Renowned for Sound writer Jessica Thomas commended the "vibrancy" of "She's American", while The A.V. Clubs Annie Zaleski called the song a "gauzy, synth-pop daydream" and Jessi Roti of the Chicago Tribune deemed the track an "art-funk confection". Writing for The Observer, Michael Hann described "She's American" as a "sharp pop song about being an Englishman desired by American girls". In a mixed review, Patricia Guzman of The Harvard Crimson wrote that the song is not "necessarily unpleasant to listen to but lack[s] conviction", finding it too derivative of the 1975's previous songs. In his review of I Like It When You Sleep, for You Are So Beautiful yet So Unaware of It for The Independent, Andy Gill was ambivalent toward the first half of the album, including "She's American", deeming it "brittle". In the 1975's native United Kingdom, "She's American" peaked at number 176 on the UK Singles Chart and number 91 in Scotland, and was later certified silver by the British Phonographic Industry (BPI), denoting sales of over 200,000 units in the UK. In the United States, the song peaked at number 32 on the US Billboard Hot Rock & Alternative Songs chart.

== Cancelled music video ==
An accompanying music video was expected to be released on Christmas in 2016. However, following the 2016 US presidential election results, the band's manager, Jamie Oborne, revealed that a visual for fellow album track "Loving Someone" would be released beforehand. Numerous teaser clips for the "She's American" video were released, including footage from the visual and behind-the-scenes photos from the crew who worked on the shoot. The footage included Healy dancing with a group of women holding machine guns in front of a video screen. When asked about the visual's planned debut date on Twitter, Oborne revealed that it would likely not be released. On 22 December 2018, Healy tweeted an American flag emoji followed by a second post containing a video of him working on choreography while the song plays in the background. Despite the speculation of a potential debut, the video was not released.
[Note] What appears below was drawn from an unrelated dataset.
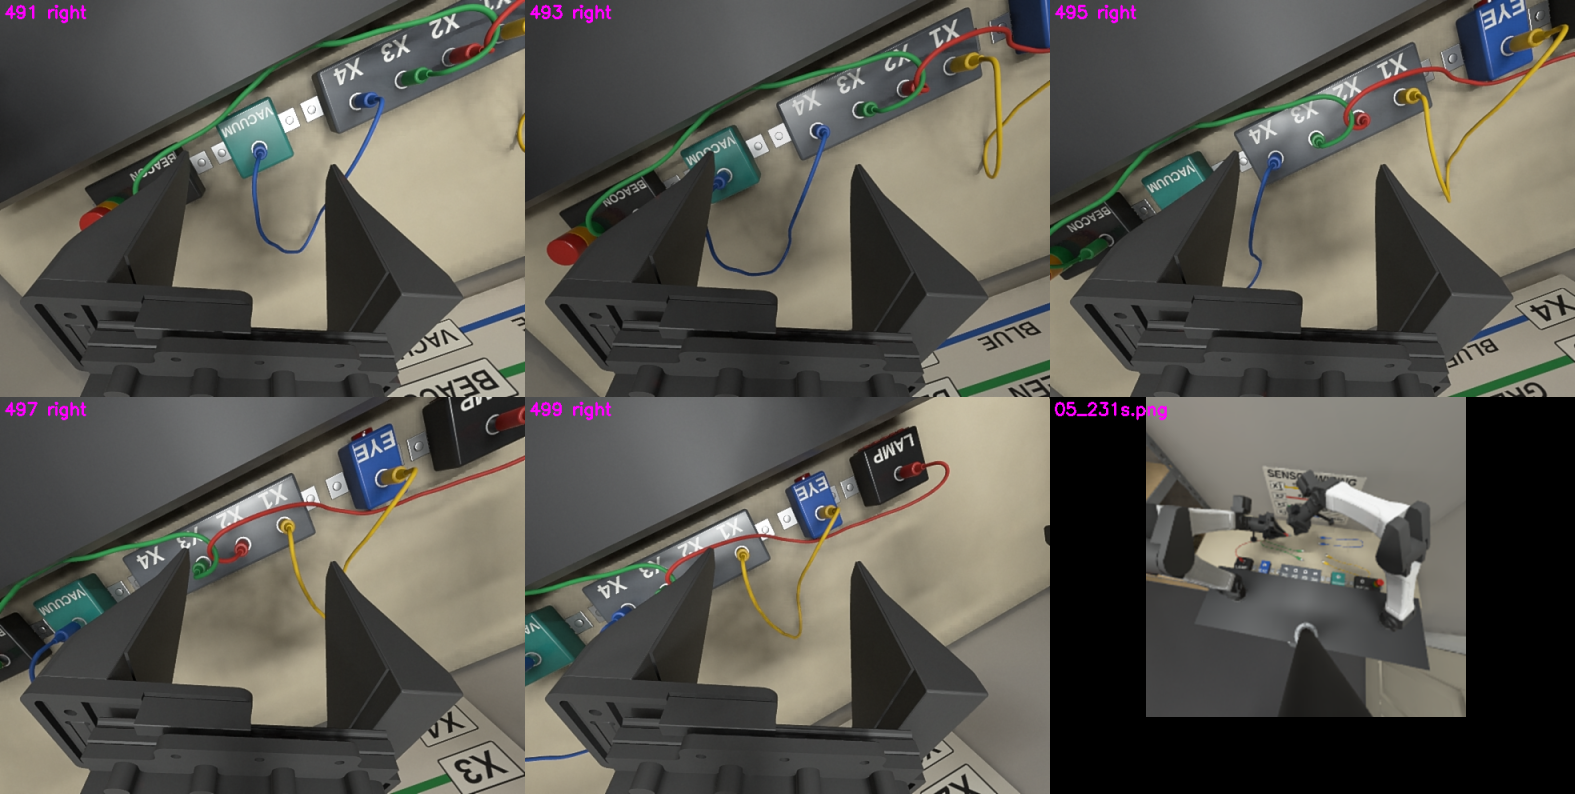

== Credits and personnel ==
Credits adapted from I Like It When You Sleep, for You Are So Beautiful yet So Unaware of It album liner notes.

- Matthew Healy – composer, producer, electric guitar, vocals, background vocals
- George Daniel – composer, producer, programming, synthesizer programming, drums, keyboards, synthesizer, percussion
- Adam Hann – composer, electric guitar
- Ross MacDonald – composer, bass guitar
- Mike Crossey – producer, programming, mixer
- John Waugh – saxophone
- Jonathan Gilmore – recording engineer
- Chris Gehringer – mastering engineer

== Charts ==

Chart performance for "She's American"
| Chart (2016) | Peak position |
|---|---|
| UK Singles (OCC) | 176 |
| Scotland Singles (Official Charts) | 91 |
| US Hot Rock & Alternative Songs (Billboard) | 32 |

== Certifications ==

Certifications and sales for "She's American"
| Region | Certification | Certified units/sales |
| United Kingdom (BPI) | Silver | 200,000^{‡} |
^{‡} Sales+streaming figures based on certification alone.